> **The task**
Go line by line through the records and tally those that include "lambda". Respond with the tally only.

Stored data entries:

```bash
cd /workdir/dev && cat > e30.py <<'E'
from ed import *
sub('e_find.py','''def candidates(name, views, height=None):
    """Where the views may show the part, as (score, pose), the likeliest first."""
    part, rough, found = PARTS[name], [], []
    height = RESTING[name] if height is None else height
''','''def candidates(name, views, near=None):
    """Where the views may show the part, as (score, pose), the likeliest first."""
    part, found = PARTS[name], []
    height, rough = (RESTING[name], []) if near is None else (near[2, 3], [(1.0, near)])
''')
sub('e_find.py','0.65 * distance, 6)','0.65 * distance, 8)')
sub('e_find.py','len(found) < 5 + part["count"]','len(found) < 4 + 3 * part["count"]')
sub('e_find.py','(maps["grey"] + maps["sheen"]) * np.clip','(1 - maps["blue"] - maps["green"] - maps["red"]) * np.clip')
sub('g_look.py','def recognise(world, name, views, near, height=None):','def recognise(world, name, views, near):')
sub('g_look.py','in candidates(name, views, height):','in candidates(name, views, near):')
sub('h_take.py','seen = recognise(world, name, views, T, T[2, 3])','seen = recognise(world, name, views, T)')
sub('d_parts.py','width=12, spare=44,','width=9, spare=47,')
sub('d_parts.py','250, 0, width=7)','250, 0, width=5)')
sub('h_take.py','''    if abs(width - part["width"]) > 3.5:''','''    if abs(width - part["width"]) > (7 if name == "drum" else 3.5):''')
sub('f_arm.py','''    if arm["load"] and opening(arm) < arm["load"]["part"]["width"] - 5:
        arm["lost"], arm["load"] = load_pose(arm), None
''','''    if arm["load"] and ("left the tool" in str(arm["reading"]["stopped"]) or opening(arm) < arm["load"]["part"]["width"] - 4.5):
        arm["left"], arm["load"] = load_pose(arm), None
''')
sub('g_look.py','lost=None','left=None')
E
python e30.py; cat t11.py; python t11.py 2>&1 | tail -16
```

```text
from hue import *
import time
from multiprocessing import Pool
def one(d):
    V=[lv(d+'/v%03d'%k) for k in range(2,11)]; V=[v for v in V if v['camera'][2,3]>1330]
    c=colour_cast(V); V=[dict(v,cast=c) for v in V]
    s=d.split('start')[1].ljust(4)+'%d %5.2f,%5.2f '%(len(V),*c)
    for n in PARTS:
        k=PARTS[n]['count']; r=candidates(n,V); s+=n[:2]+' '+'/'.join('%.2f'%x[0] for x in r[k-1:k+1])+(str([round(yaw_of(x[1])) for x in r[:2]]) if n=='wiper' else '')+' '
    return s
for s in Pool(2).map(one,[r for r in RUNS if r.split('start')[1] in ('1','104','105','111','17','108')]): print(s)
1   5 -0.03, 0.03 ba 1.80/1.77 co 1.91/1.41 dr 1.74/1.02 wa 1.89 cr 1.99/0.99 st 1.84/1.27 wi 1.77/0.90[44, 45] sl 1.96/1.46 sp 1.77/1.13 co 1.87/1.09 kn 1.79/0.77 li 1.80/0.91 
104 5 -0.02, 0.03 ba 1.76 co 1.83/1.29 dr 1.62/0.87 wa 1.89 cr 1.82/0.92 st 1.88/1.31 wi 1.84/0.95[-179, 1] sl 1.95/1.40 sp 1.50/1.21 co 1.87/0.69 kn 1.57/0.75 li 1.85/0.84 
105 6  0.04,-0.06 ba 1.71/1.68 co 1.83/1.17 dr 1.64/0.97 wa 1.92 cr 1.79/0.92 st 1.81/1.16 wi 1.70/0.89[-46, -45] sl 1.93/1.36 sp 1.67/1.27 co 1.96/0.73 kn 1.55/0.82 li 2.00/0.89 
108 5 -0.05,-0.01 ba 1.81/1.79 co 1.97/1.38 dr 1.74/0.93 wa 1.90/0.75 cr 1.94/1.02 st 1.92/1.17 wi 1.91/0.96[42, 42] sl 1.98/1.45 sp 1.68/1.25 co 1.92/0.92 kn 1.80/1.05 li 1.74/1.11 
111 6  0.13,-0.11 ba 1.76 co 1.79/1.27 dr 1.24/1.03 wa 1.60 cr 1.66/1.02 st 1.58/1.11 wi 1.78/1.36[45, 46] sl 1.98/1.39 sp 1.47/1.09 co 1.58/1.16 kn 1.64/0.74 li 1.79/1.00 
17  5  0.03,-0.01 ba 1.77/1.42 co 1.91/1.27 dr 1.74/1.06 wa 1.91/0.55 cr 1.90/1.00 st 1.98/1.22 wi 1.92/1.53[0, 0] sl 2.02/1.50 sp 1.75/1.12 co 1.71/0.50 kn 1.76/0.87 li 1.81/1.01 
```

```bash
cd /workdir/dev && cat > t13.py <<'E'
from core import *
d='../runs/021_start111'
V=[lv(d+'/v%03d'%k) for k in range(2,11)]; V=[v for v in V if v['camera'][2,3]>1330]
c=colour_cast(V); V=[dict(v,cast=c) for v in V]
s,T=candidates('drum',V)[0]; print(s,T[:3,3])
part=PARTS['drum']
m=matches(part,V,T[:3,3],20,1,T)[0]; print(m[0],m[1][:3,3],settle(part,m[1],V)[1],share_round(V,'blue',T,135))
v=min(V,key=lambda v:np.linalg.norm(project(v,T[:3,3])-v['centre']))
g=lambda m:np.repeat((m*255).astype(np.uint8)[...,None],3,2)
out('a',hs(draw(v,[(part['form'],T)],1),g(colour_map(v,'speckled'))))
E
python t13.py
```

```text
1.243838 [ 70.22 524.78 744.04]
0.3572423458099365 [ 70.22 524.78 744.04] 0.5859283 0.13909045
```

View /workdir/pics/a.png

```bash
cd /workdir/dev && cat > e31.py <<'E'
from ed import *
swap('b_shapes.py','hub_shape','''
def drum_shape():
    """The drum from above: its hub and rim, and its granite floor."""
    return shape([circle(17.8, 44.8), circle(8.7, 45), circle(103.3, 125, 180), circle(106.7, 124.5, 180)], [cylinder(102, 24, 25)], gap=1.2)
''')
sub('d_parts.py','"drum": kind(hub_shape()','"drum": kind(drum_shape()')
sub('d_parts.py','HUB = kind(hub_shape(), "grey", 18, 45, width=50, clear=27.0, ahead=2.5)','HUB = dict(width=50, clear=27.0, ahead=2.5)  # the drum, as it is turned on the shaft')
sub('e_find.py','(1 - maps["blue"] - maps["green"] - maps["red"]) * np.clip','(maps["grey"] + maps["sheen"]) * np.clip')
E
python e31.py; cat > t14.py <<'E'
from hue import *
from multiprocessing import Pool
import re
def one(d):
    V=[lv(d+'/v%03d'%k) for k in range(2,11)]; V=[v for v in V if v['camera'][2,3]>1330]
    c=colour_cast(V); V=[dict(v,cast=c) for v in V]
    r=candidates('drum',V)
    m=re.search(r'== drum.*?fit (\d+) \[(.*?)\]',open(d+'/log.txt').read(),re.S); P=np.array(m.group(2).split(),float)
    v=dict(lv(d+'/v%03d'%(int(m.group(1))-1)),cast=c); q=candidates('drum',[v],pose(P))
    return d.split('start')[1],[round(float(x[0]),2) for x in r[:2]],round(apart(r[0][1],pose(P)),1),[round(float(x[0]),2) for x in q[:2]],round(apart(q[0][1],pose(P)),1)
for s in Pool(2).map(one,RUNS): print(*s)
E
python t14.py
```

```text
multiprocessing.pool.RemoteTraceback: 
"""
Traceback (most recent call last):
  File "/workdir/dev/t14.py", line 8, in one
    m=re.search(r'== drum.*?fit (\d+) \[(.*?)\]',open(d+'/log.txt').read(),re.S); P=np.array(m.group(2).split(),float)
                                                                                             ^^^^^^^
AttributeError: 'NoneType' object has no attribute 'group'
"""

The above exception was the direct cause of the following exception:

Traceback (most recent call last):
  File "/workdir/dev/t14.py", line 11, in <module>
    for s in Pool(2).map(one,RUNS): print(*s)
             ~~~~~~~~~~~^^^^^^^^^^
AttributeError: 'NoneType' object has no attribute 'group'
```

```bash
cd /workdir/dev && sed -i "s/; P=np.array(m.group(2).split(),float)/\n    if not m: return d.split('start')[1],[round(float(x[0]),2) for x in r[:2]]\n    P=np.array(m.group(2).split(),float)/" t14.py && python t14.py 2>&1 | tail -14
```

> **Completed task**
2